Objectives: Personality differences between doctors and patients can affect treatment outcomes. We examine these trait disparities, as well as differences across medical specialities.

Design: Retrospective, observational statistical analysis of secondary data.

Setting: Data from two data sets that are nationally representative of doctors and the general population in Australia.

Participants: We include 23 358 individuals from a representative survey of the general Australian population (with subgroups of 18 705 patients, 1261 highly educated individuals and 5814 working in caring professions) as well as 19 351 doctors from a representative survey of doctors in Australia (with subgroups of 5844 general practitioners, 1776 person-oriented specialists and 3245 technique-oriented specialists).

Main outcome measures: Big Five personality traits and locus of control.
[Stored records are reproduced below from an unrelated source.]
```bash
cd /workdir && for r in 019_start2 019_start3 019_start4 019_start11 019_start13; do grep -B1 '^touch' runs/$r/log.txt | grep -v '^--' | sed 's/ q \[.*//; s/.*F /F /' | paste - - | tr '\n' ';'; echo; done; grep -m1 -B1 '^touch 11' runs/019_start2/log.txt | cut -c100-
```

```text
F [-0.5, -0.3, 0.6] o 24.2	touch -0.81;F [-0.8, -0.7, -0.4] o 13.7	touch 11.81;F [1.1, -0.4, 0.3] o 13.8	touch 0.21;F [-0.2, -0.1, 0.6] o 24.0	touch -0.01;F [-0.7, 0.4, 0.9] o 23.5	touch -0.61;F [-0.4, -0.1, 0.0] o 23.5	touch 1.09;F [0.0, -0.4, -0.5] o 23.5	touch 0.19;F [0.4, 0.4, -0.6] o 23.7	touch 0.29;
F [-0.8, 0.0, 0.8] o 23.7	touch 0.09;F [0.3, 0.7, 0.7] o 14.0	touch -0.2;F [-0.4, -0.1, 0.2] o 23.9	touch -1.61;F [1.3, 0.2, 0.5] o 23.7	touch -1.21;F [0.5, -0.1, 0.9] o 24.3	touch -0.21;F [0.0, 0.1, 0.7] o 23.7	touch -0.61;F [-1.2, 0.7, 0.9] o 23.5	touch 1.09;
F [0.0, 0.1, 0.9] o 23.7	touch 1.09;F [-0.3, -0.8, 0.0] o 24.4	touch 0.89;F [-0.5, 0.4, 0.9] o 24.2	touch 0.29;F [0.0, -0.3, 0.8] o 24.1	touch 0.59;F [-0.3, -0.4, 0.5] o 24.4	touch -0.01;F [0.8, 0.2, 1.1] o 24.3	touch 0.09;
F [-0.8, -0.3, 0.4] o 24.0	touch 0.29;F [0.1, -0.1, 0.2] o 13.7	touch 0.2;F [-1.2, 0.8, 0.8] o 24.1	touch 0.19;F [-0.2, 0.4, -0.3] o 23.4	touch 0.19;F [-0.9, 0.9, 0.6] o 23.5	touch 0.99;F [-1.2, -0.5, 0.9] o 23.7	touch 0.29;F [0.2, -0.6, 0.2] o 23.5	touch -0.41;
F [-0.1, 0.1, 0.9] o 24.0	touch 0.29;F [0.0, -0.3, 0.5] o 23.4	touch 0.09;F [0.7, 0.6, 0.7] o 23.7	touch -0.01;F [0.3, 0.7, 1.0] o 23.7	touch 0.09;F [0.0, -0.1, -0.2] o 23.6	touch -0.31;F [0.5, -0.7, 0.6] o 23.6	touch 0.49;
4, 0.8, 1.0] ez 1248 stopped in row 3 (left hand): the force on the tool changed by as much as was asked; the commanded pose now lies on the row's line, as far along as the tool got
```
Measures are standardised by gender, age and being born overseas and weighted to be representative of their population.

Results: Doctors are significantly more agreeable (a: standardised score -0.12, 95% CIs -0.18 to -0.06), conscientious (c: -0.27 to -0.33 to -0.20), extroverted (e: 0.11, 0.04 to 0.17) and neurotic (n: 0.14, CI 0.08 to 0.20) than the general population (a: -0.38 to -0.42 to -0.34, c: -0.96 to -1.00 to -0.91, e: -0.22 to -0.26 to -0.19, n: -1.01 to -1.03 to -0.98) or patients (a: -0.77 to -0.85 to -0.69, c: -1.27 to -1.36 to -1.19, e: -0.24 to -0.31 to -0.18, n: -0.71 to -0.76 to -0.66). Patients (-0.03 to -0.10 to 0.05) are more open than doctors (-0.30 to -0.36 to -0.23). Doctors have a significantly more external locus of control (0.06, 0.00 to 0.13) than the general population (-0.10 to -0.13 to -0.06) but do not differ from patients (-0.04 to -0.11 to 0.03). There are minor differences in personality traits among doctors with different specialities.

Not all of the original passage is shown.